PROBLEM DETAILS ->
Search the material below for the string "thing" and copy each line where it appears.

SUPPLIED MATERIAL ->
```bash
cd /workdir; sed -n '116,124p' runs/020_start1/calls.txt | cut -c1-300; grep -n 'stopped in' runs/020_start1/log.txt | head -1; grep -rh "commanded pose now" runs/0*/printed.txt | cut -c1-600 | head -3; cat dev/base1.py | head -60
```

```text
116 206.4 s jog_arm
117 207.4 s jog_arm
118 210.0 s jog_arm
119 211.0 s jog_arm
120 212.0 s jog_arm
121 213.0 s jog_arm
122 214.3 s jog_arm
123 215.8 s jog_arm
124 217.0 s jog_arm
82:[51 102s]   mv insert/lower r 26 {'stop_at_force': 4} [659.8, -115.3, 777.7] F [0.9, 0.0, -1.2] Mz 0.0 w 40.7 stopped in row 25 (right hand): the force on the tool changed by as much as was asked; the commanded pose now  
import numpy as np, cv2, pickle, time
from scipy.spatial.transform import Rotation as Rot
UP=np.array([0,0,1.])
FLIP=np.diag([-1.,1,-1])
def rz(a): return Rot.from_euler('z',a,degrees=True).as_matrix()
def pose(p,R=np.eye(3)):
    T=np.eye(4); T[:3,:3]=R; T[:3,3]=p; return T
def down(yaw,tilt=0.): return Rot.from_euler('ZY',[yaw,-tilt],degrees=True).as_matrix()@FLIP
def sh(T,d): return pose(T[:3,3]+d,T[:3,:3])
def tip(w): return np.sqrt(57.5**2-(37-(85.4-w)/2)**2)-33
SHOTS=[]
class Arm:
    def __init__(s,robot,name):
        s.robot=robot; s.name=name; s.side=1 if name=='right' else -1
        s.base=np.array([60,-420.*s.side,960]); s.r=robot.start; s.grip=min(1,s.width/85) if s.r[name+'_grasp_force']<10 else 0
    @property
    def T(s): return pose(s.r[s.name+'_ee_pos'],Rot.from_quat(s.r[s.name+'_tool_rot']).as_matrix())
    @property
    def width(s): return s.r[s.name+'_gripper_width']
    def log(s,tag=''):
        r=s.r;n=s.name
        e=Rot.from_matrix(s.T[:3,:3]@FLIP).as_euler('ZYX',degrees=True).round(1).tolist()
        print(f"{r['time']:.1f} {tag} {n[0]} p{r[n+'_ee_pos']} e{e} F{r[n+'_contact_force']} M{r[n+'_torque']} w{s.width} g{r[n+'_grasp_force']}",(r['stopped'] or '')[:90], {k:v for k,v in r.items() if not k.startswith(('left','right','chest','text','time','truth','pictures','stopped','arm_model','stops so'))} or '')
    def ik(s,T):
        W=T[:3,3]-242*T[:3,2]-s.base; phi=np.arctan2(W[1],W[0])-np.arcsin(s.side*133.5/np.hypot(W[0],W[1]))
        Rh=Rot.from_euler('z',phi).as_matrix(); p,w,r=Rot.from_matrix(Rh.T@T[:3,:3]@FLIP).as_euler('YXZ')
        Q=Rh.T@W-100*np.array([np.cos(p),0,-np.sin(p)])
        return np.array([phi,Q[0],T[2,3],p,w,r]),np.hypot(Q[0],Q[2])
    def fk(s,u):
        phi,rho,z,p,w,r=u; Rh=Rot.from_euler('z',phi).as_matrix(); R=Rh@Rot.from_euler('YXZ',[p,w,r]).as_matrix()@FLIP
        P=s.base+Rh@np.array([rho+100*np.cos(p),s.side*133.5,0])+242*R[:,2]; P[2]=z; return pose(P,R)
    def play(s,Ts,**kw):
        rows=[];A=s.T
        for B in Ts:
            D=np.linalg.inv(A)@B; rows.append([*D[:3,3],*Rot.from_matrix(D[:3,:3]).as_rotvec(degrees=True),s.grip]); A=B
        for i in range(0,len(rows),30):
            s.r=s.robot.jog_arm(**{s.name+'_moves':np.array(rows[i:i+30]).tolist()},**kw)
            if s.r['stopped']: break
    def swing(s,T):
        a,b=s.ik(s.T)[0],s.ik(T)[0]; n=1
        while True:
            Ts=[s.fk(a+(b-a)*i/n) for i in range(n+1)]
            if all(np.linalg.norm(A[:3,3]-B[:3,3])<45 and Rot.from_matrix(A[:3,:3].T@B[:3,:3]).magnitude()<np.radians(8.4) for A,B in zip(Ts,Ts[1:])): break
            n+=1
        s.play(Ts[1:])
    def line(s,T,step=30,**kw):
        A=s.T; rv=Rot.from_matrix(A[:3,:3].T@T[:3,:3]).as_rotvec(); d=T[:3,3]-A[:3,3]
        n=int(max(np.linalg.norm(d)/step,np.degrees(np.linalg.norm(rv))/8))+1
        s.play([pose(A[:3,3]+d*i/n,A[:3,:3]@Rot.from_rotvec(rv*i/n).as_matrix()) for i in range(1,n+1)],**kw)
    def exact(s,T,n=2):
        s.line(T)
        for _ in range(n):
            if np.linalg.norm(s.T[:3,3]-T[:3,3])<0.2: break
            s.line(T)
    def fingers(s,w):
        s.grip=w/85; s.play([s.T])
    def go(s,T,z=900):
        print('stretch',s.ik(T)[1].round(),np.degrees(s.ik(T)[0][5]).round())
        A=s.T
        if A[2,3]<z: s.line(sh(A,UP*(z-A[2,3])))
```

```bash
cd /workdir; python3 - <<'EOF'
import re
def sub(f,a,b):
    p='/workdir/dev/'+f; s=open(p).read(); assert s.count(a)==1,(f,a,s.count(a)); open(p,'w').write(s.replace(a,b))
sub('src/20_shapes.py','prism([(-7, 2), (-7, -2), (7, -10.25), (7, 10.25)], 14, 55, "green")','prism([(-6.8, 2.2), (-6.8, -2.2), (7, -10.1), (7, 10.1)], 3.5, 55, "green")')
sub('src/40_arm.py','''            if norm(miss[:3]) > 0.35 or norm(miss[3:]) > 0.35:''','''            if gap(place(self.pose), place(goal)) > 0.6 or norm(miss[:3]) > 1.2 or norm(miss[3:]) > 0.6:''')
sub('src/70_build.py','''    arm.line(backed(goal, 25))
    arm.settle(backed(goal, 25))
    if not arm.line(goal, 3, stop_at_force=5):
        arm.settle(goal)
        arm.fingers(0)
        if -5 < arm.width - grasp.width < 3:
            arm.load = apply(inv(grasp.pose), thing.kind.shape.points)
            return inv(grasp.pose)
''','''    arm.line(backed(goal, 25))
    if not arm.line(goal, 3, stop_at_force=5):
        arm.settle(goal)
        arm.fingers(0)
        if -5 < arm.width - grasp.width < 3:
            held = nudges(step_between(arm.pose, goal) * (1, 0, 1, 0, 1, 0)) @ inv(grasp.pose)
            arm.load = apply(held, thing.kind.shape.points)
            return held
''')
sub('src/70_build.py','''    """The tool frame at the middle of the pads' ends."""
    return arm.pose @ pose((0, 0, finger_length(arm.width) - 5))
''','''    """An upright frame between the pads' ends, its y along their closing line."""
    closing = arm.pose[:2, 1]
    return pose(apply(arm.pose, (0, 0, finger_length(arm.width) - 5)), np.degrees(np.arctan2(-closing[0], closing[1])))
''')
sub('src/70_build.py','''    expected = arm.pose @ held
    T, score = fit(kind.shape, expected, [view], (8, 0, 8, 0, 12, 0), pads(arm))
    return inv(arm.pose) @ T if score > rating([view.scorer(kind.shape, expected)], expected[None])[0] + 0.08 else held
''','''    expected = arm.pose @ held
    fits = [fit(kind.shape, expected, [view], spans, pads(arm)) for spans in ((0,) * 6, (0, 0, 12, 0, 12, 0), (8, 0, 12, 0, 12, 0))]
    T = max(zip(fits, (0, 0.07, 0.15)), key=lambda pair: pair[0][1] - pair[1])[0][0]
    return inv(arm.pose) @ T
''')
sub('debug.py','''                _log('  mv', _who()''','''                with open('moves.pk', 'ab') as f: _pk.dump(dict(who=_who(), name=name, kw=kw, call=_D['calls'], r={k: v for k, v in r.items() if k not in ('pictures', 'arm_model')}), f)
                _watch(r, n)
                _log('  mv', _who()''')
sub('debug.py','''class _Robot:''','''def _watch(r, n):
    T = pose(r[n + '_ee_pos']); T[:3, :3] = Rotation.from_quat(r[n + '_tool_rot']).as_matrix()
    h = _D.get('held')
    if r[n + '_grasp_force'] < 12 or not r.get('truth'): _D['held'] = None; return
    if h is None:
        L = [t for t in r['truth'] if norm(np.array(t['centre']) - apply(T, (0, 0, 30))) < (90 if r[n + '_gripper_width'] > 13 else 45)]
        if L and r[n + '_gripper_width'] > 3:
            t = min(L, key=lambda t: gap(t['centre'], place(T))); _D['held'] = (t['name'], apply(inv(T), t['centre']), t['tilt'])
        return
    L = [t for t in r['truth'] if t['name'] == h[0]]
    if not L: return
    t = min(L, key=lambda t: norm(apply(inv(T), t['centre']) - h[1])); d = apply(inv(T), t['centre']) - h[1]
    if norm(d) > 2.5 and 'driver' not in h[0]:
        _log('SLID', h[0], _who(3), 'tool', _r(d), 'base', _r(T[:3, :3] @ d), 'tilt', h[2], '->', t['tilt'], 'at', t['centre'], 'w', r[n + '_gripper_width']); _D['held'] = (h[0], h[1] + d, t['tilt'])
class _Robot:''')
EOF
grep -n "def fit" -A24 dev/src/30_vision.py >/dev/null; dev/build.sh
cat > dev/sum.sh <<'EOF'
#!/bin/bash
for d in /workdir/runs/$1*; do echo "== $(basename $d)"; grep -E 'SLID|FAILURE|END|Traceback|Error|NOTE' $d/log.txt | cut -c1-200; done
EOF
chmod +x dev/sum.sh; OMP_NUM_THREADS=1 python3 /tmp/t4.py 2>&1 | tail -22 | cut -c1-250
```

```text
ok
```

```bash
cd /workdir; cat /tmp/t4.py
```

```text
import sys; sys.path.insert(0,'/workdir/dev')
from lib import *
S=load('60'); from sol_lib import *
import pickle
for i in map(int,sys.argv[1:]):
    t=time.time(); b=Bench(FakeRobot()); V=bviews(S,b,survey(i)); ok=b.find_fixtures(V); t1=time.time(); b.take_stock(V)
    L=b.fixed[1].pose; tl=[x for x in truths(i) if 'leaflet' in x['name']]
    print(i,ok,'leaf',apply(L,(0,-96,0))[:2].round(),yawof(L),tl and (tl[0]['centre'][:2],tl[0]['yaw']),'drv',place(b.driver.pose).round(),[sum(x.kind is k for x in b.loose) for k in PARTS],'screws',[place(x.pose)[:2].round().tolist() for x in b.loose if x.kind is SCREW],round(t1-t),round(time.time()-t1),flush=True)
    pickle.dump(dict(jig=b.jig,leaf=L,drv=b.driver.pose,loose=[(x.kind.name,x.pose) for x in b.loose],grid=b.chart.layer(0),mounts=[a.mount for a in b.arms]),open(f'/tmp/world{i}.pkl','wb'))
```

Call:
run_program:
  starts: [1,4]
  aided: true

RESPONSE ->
            arm.load = apply(inv(grasp.pose), thing.kind.shape.points)
            arm.load = apply(held, thing.kind.shape.points)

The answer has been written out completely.